Scholars have found that for youth, experiences of racial trauma are typically dismissed by clinicians (Saleem et al, 2019). Though educators regularly witness the ways racial trauma impacts Black students, there is rarely space to address it. Racial trauma persists in schools, not as a fluke, but as a feature, predominantly in how Black students are surveilled and disciplined. Racial trauma leads to racial grief, and thus scholars argue that there needs to be space within education to allow both educators and students to process their trauma and resulting grief, since education and schooling spaces often pathologizes emotionality and decenters the body (Hannegan-Martinez, 2023).
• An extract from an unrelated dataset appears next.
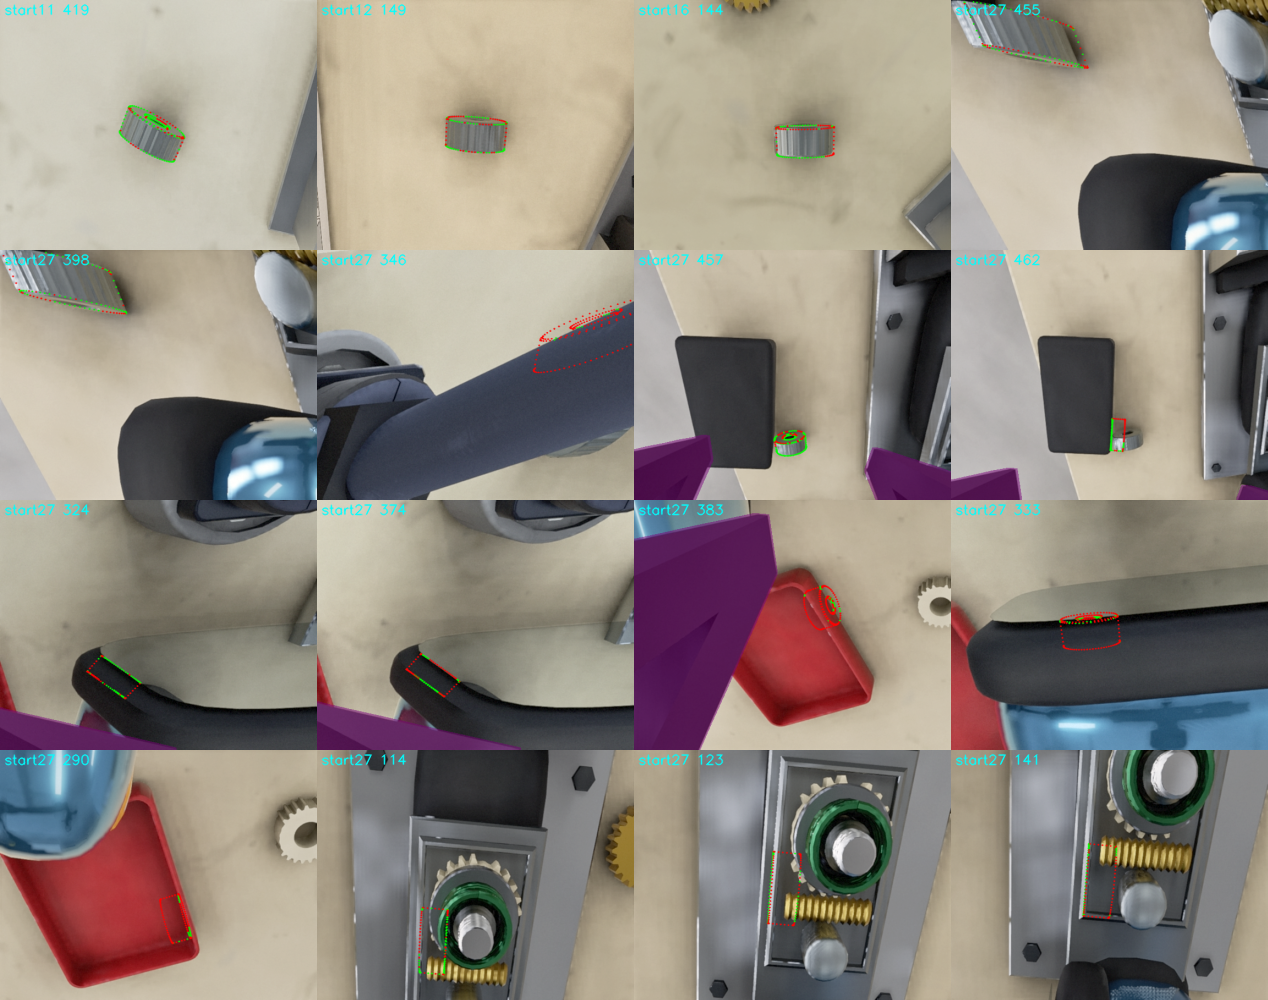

Through this work, I argue that it is necessary to look to the outdoors to find space for addressing racial trauma, the grief it causes, and to move towards healing drawing on theories of place-based education (PBE), racial healing of Black communities (Chinosa et. al., 2020), and fugitive epistemologies. Specifically, this study investigates two questions: (1) How do Black high school students understand schools as sites of racial trauma? (2) How does PBE facilitate the racial healing of Black students? Using photovoice methodologies, this community engaged research study explores how outdoors PBE specifically designed for BIPOC communities contributes to the healing experiences of Black youth as they connect with nature and the outdoors.